The Founding Years
Bishop Patrick R. Heffron, the second bishop of Winona, founded Saint Mary's as a college in 1912 to provide higher education for young men in southern Minnesota's Diocese of Winona and surrounding areas. In its early years, the university operated as an academy and junior college. In 1925, it became a four-year liberal arts college. The descendants of 19thcentury settlers in Minnesota and Wisconsin thus received a classical education from a highly educated faculty composed primarily of diocesan clergy.

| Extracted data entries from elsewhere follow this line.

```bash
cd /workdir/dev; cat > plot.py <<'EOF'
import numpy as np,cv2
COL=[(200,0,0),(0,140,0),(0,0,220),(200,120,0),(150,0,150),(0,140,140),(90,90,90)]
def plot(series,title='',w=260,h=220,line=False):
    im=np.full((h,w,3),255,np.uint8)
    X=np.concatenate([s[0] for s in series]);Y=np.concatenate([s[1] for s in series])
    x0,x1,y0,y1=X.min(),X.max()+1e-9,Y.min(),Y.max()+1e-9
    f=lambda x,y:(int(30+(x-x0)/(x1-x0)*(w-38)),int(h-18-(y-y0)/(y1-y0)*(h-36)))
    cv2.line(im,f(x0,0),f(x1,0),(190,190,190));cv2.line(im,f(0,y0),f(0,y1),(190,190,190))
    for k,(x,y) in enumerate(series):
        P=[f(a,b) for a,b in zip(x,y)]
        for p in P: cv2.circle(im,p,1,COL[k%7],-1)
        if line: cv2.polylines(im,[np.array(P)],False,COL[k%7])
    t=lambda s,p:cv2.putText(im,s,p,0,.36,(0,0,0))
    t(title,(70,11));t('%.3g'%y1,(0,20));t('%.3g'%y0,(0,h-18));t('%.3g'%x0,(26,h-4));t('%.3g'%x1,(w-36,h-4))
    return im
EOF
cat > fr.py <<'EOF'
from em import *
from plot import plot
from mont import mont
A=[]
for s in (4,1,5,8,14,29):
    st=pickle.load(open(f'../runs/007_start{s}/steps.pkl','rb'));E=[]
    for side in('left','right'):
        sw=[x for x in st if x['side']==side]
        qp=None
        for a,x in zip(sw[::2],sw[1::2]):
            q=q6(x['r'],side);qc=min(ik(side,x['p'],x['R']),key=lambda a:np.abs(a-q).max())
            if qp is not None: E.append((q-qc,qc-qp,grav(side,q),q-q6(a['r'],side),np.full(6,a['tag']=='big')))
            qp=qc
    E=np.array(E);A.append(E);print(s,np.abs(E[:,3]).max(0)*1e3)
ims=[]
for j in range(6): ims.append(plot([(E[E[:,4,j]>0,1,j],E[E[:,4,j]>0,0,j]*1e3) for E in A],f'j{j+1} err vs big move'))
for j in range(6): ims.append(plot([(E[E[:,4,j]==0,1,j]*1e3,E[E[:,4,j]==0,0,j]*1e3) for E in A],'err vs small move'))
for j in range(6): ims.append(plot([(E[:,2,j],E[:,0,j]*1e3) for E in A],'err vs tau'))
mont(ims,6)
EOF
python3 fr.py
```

The students of the early decades became religious, professional, and business leaders in their communities.
The Institute of the Brothers of the Christian Schools, an international Catholic teaching order founded in France in 1680 by Saint John Baptist de La Salle, purchased Saint Mary's College from the Diocese of Winona in 1933. Soon thereafter, the university obtained formal accreditation of its bachelor's degree programs by the North Central Association of Colleges and Schools. Enrollment increased from 200 to 500 students over the next 15 years, aided by an influx of graduates from De La Salle Christian Brothers' high schools in Minneapolis, Saint Paul, Chicago, Kansas City, and St. Louis.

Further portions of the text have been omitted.